頭の中で、そいつに馬乗りになってその顔を殴る。殴って殴って、血だらけになった手でそいつの首を絞める。そいつの顔は血で赤くなって、首を絞められたことでも赤くなる。そうしてそいつは絶命する。おれは泣きながら立ち上がって、もう動かないそいつの頭を思い切り蹴り飛ばす。なされるがままのその体にまた憎悪が湧いて、もう一度蹴る。抵抗しない、叫び声さえ上げないその肉塊を前にして泣く。泣きながら、「おれの身体に呪いをかけやがって」と吐き捨てる。――そういう妄想を、もうずっとしている。

 

 

 

 

 

 

 

 

 

 

 

 

 

 

 

 

 

 

 

生まれてこの方「小さくない身体」というのをやったことがない。昔からずっと背の順は一番前か、よくて三番目だった。だからなのか、実年齢よりも若く見られる。もう立派なアラサーだというのに、未だにレジカウンターで年齢確認をされることもある。いつまで経っても実年齢に見られないことへのコンプレックスがずっと燻っている。

 

この身体が嫌いだ。

 

身長は152㎝と平均を大きく下回り、その身体の割に乳房が大きいことは自覚している。身体のラインが出る服を着ると胸が強調されてしにたくなる。「女」の身体、「女体」である己の身体を否が応でも見せつけられる。そこから逃れることはできないことも、同時に。

いつからこの身体を呪うようになったのか、その「呪い」をかけられた瞬間を、はっきりと記憶している。

おれの身体が「合法ロリ」と指をさされたあの時、おれの身体が下世話な話の俎上に軽々しくあげられたあの時、おれの身体がそれまで知識として知っていたその単語と結び付けられた、あの時。あの時には、こんな風に呪いとなってつきまとうものになるだなんて微塵も考えていなかった。

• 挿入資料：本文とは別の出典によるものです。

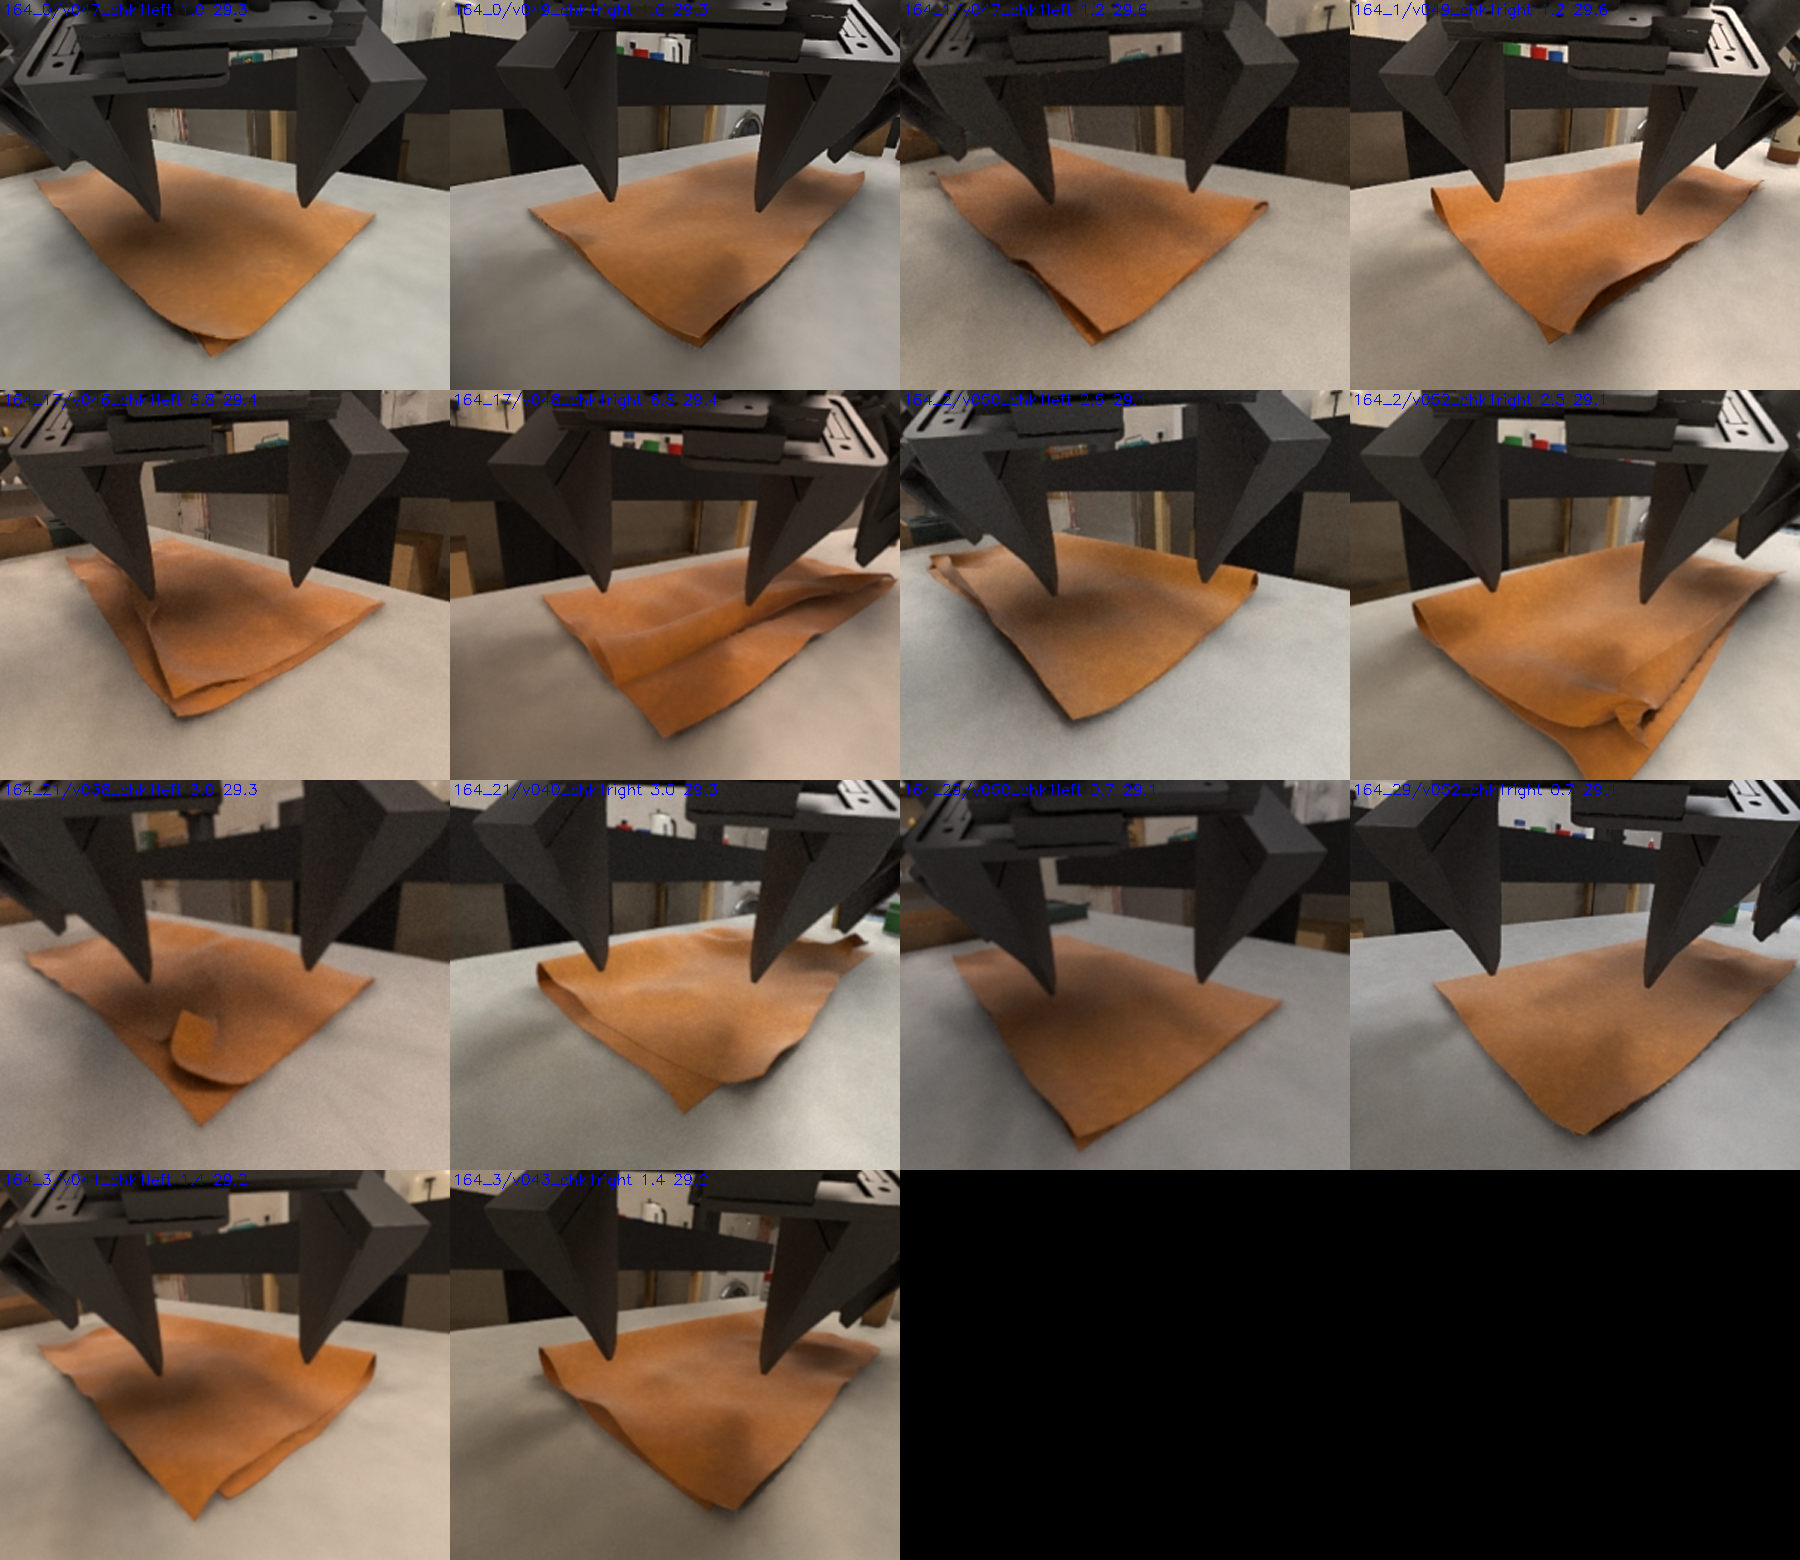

「人間」として生きてきたつもりだった。「女」でもなく、「女体」でもなく、「人間」だと。例えスカートを履こうとも、化粧をしてロングヘアであったとしても、おれはおれという「人間」として、生きてきたつもりだった。それがあの瞬間から崩れ落ちていった。がらがら、がら……。崩壊は未だに止まない。崩壊が止むことはきっとないのだろうと確信している。おれは、もう、おれの身体を取り戻すことはできないような気もしている。

 

「のはるさんって過激派ですよね」と時々言われる。これまで受けた理不尽、侮辱に怒りをあらわにすると必ず言われる。からかうかのように「怖いよお」とも。その度に思う。みんなどうしているというのだろう。己が受けた理不尽、侮辱をどうやって自分の中で処理をしているというのか。おれは怒りを殺意にすることでしか処理ができない。でも、それも面白半分に流される。「合法ロリ」だから?

 

本気で怒っているのに「怒ってる姿も小動物みたいで可愛いね」と言われた時の絶望と屈辱がどれほどのものか、みんな本当に”分からない”というのか?